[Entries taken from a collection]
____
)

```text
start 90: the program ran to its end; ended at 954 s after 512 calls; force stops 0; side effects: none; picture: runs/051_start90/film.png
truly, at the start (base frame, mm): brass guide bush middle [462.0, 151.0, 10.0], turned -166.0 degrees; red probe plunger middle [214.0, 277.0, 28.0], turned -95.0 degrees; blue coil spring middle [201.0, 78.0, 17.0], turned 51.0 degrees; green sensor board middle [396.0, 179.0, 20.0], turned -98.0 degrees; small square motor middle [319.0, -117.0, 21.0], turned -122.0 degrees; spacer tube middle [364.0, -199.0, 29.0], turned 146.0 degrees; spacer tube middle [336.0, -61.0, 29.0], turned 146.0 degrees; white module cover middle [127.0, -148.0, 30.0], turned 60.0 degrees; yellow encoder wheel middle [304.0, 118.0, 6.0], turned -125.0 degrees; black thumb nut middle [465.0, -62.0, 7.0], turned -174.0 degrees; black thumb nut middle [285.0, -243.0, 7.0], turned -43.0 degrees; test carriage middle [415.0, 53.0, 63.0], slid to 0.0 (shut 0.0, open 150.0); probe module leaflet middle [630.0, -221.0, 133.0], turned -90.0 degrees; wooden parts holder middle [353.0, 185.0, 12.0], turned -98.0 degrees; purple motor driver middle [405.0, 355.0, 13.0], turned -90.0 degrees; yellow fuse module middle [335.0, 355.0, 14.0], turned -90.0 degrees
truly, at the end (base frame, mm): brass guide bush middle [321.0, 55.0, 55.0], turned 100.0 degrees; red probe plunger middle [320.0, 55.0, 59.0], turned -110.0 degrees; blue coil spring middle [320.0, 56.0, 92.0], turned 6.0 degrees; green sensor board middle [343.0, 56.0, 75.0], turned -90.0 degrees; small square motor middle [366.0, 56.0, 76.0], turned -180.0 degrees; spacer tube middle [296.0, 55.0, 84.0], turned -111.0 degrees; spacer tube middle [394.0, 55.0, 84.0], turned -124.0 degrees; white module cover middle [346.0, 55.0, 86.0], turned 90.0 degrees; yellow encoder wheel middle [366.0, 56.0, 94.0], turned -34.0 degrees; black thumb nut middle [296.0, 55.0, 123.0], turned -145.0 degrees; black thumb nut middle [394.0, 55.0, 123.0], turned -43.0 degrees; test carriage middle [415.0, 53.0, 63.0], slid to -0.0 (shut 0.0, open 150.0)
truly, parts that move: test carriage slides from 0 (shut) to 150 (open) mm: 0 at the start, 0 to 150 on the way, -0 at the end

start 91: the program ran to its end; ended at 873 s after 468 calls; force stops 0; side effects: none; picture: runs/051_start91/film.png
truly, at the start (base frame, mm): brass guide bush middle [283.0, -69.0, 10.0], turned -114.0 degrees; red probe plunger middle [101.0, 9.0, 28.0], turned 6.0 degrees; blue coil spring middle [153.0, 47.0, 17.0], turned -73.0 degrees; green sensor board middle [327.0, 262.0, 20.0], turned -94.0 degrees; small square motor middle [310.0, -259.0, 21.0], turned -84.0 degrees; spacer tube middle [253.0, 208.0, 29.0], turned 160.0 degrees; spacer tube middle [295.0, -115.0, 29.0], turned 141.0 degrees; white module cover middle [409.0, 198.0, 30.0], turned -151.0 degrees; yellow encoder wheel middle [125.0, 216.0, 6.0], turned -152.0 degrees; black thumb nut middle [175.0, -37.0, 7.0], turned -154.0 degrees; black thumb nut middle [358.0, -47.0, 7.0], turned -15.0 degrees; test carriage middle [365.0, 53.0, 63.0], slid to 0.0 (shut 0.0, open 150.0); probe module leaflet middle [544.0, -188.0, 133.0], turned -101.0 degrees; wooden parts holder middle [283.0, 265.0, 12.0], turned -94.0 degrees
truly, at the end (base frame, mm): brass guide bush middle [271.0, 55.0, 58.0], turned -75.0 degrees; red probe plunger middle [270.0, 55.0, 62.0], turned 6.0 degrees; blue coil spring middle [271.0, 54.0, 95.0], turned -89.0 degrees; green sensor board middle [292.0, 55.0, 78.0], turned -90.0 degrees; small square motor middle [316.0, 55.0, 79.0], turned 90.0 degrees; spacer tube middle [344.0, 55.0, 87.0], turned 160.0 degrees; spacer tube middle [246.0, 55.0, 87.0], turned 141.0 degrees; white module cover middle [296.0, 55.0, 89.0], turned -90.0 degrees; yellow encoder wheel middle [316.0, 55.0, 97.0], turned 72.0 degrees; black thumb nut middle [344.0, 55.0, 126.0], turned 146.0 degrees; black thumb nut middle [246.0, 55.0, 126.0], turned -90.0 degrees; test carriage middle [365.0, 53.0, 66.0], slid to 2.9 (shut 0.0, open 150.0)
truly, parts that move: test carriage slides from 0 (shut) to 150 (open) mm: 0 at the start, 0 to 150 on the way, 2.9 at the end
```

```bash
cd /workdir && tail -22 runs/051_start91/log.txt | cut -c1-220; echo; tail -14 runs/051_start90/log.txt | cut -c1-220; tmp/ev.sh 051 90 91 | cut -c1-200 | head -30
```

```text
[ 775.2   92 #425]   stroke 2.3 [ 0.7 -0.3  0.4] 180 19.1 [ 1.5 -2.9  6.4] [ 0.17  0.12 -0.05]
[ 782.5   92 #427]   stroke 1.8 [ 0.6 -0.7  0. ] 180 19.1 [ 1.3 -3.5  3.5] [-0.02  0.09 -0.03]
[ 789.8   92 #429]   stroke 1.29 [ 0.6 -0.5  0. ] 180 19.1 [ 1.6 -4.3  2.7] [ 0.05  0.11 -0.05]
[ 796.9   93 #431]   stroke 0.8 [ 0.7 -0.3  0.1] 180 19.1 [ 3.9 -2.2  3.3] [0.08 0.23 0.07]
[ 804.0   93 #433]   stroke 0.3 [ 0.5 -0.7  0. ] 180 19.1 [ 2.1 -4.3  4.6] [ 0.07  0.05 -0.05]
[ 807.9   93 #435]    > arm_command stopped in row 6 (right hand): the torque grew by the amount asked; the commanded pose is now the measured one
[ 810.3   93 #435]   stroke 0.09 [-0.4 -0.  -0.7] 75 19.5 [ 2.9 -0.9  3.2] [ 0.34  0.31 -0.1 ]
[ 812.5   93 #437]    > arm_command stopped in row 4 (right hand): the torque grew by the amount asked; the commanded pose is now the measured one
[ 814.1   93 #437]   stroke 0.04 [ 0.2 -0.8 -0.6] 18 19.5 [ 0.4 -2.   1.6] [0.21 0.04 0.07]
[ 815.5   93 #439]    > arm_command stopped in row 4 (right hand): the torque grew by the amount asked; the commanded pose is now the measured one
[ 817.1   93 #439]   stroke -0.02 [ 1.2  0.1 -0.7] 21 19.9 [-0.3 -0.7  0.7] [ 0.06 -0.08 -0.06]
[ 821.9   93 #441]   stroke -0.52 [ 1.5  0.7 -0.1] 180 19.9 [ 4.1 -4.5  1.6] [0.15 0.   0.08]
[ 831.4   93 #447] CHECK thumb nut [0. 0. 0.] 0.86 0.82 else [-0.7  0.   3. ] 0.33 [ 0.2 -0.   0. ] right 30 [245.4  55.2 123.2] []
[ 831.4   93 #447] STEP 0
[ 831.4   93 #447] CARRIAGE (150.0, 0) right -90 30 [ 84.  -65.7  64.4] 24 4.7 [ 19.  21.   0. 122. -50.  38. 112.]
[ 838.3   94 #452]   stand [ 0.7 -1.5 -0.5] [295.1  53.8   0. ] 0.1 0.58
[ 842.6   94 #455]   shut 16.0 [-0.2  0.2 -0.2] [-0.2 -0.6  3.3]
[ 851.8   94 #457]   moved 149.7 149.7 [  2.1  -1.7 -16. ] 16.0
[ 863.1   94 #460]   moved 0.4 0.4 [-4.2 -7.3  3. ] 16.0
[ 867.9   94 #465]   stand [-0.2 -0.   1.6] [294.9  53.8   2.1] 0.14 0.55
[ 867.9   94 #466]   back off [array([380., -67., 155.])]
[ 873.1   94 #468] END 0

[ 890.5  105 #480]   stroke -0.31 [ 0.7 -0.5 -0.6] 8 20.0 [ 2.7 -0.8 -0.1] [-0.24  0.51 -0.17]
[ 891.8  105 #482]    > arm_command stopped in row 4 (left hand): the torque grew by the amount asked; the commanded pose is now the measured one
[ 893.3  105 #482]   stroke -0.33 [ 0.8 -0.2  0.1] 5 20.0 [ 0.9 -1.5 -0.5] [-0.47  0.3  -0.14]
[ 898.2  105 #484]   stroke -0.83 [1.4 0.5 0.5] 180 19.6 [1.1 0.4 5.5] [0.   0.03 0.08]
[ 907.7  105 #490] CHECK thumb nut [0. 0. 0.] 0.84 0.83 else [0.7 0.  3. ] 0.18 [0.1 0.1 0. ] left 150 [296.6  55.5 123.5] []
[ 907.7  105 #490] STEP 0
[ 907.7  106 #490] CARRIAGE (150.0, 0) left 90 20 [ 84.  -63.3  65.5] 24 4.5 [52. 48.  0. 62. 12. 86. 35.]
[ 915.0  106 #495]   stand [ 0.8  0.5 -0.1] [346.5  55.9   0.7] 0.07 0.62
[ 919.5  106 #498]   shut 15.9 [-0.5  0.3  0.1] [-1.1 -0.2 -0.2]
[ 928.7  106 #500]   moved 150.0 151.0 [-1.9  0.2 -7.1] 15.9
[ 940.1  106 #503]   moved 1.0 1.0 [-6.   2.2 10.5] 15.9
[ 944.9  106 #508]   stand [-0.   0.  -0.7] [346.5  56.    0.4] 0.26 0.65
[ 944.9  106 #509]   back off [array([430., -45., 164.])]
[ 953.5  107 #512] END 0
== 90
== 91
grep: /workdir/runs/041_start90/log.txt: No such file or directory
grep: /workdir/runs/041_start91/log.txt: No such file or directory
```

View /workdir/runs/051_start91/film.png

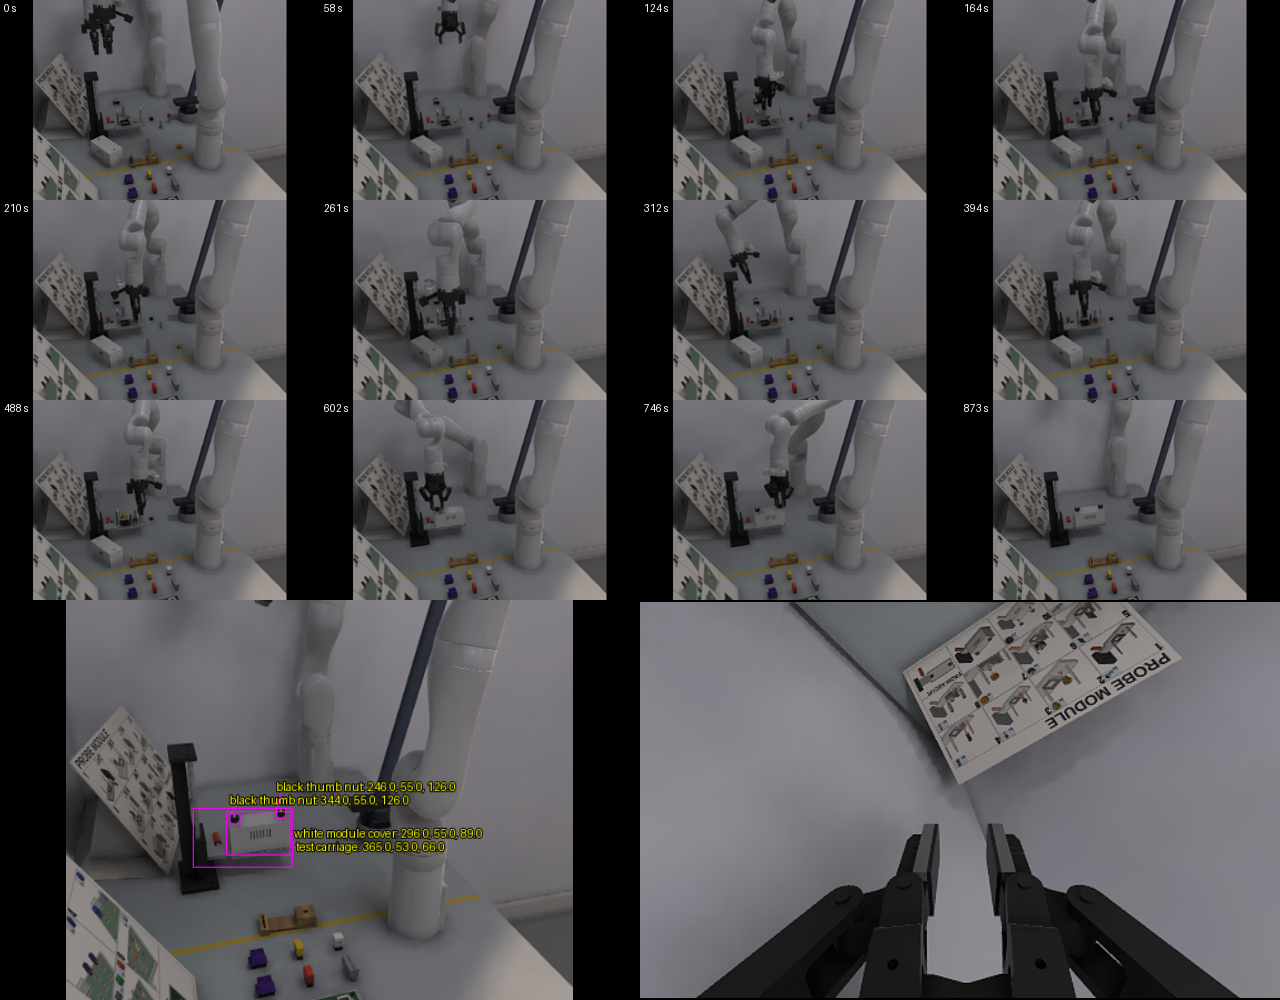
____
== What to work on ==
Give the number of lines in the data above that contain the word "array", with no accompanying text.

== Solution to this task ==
2